Hello,
  First of all, I should be releasing a new version of JFFNMS shortly,
it has taken much longer than it should of to get there.

In the future, I will be dramatically changing the way JFFNMS works.
You probably cannot imagine how difficult it is to maintain and release
JFFNMS.  I've written Free Software since 1994 and its the most painful
project to release and debug.

The main problem with it is that the programming language is PHP. It's
pretty good for websites (I use it for that on my own website) but is
not so good for applications.  It's also difficult to work out what is
source and what should be released.

Another problem is the state in the database.  I need to juggle many
databases just to make the program work, without customisation.
sometimes, and this database version control problem is what broke in
the last release.

OK, so that's the current problems, what will the new JFFNMS look like?

 * It'll be written in C.  Initially this will be the back-end (pollers
etc) but eventually most of it will be in C.  I don't imagine that the
front-end won't because writing web pages in C is unbelievable painful;
it will probably stay as PHP.  What will change is how it works with the
rest of the program.  Take logging in for example, the web code actually
does the login check, eventually this will be some front end that sends
the username and password through a IPC to the backend which decides to
let you in or not. IPC's can be easily changed to work over networks, so
the webserver could be different to the application server.

 * The interface type, graphs etc definitions will be in a or many
configuration files.  You won't have to know PHP to make your own
interface types. This will save on development time so much because a
lot of it is integrating and updating new interface types.  It will also
mean that if you have a neat new interface type you want to share, you
just give it to your friend, who puts it into say /etc/jffnms/conf.d/
and away you go. It means the definitions in the database will go
eventually, but the *instance* of a interface will remain.

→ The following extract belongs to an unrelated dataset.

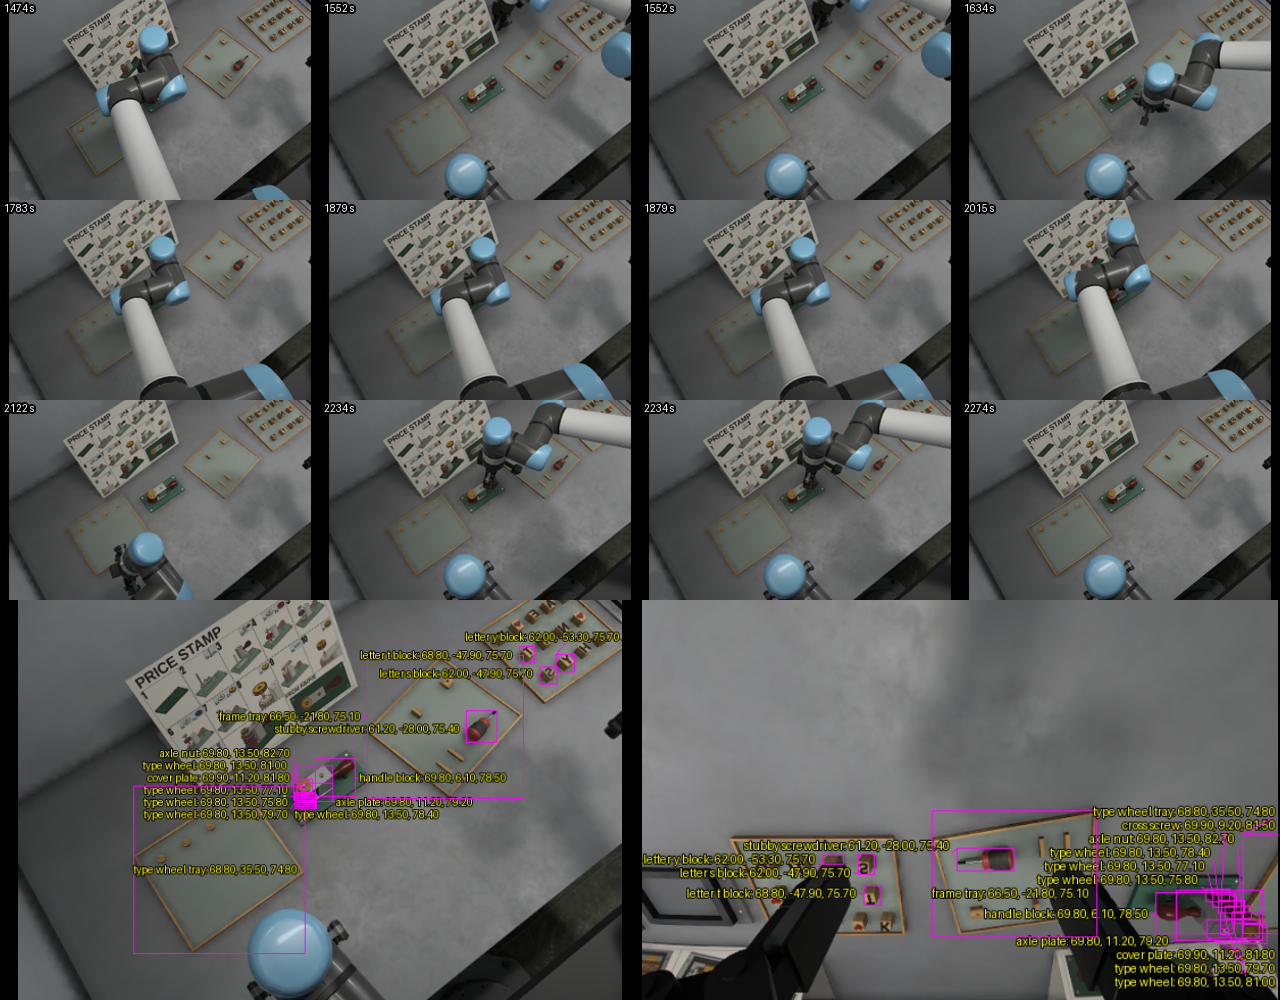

 * There will be more, or perhaps more flexible, pollers and discovery
agents. This is to permit you to put all the definition into a config
file. They will be, as much as possible, generic and not specific to
anything.

 * To handle its expanded duties, the configuration file layout will
change.  It will be hierachial and probably will look something like a
dhcpd or bind configuration file; or maybe even junos-ish.

 * The version control will move to git. I've converted most of my other
projects to using this and it works great. If you don't know what CVS,
SVN or git is; ignore this paragraph :)

 * It will most likely use glib and libraries like it. I'm not going to
re-write a queue, string or hash handling functions when glib does that
perfectly fine.

  * It will be developed on Linux.  I don't see why it won't compile on
Windows but I'll need someone to test this and most likely sort out the
windows-specific things.

 * Once the main changes are completed, I'm going to write a proper
correlation engine because most of them out there are pretty bad.

Once I've got the last PHP version out, I'll be calling for volunteers
in helping me on this.  You could know C, or perhaps you have some good
ideas about how the configuration files should look like. Or, further
down the track you like PHP and can work on templating the front end.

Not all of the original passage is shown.